Whether you’re a start-up, limited liability corporation (LLC) or a sole proprietorship, an asset-based loan is key for expanding your company. These forms of loans are based on assets (such as inventory) that is used as collateral. You are essentially promising the bank/lender that your revenue will match (or surpass) their initial loan payment.
If you have a few minutes, I’d like to share some insights for making sure lenders look favourably on you.
1. Stand Strong
Business partners, colleagues and even your friends may try to deter you from taking out an asset-based loan. Citing risks such as default payment, using the process as scare tactics or even losing your business. Don’t listen to nay-sayers. If you’re the sole proprietary owner of your business, it is your business – and your path is yours to choose. If your company has positive financial statements, good reporting systems, and has consistently sold inventory (as well as customers who pay their bills on time)… you can secure an asset-based loan or auto loan without fuss.
2. Will You Be Happy?
There are many banks and financial institutions that will grant you the loan you desire. However, in the words of the immortal Felix Dennis (co-founder and CEO of Dennis Publishing): “Making money is a drug.
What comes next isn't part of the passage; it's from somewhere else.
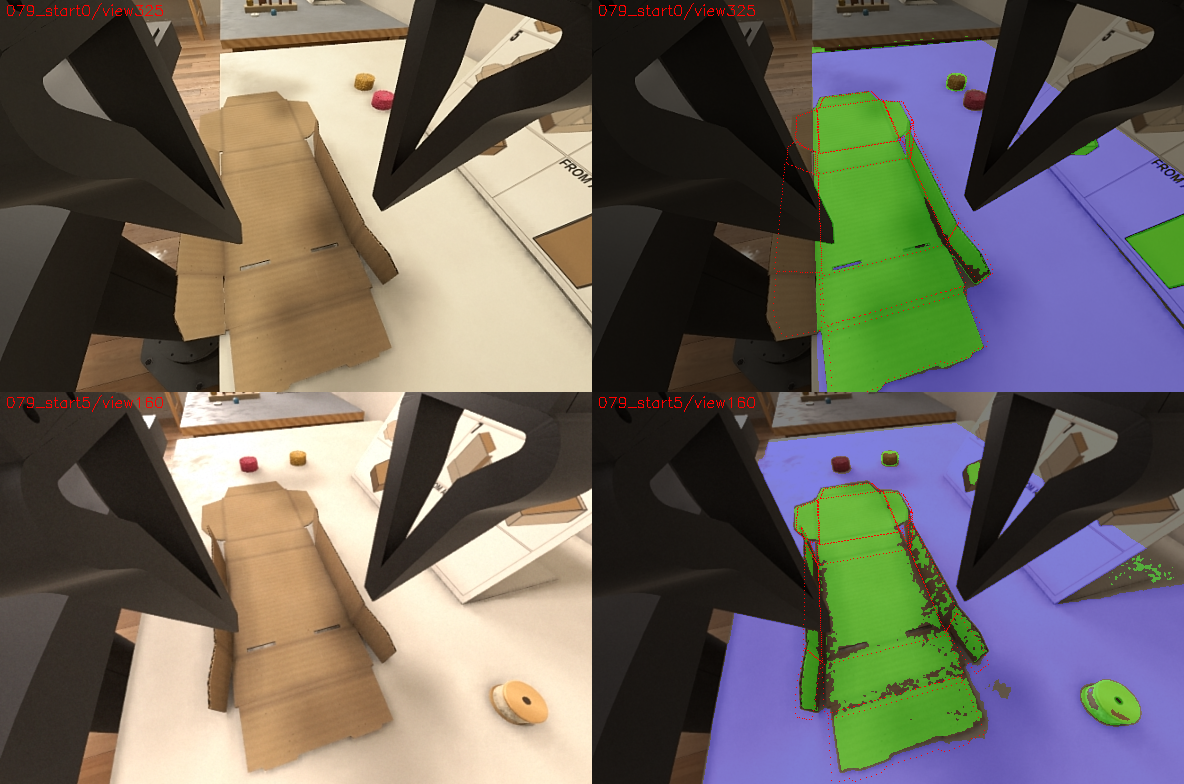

Not the money itself, the making of money.” Felix shared this wisdom in his phenomenal “business bible”: How To Get Rich.
Since making money is a drug—and you certainly will make money from a loan—it’s important to ask yourself if the decision you’re about to make will make you “high”. If the loan you’re seeking will send you over the moon, do all you can to acquire it. If not, it’s time to keep searching for more institutions and lenders.
Remain calm as you assess the loan amount (how much you will borrow, how much you’ll use on down payment), the annual percentage rate (which is usually determined by your credit rating) and the loan term/length.
3. Hone Your Negotiation Skills
Collateral is an extra layer of security that shows lenders you have an alternative form of loan repayment. These can include property you own, your business’s inventory, or cash savings and deposits. Keep these tips in mind to help your chances of being accepted by lenders:
- Keep detailed and thorough records of your asset(s) worth
- Know what you can and cannot use as collateral (title of ownership, homes, cars, watercraft etc.)
- Know how to negotiate the loan and its term and conditions whenever possible (“Negotiating As If Your Life Depended On It” by Christopher Voss is one resource that will help you perfect your communication skills and negotiation strategies)
4. Remain Calm
The ordeal of loans—and paying them back in full—can leave many of us overwhelmed. (Especially while you’re speaking to a lender in person.) It’s entirely reasonable to become a “stress junkie”, especially if the return payment deadline is looming in.
It is essential, then, to rationally asses all of your other choices and options during this whole process.
It’s entirely within your power to focus on the task at hand: having the thrill of your lifetime expanding your business while generating higher revenue. One way to do that is try out various calming meditation methods to remain clear-headed, peaceful and objective.
Remember: lenders will look at your company’s history, business credit, annual revenues, balance sheets and your equity contributions. A credit check will be issued, which will be no problem if you operate a healthy business.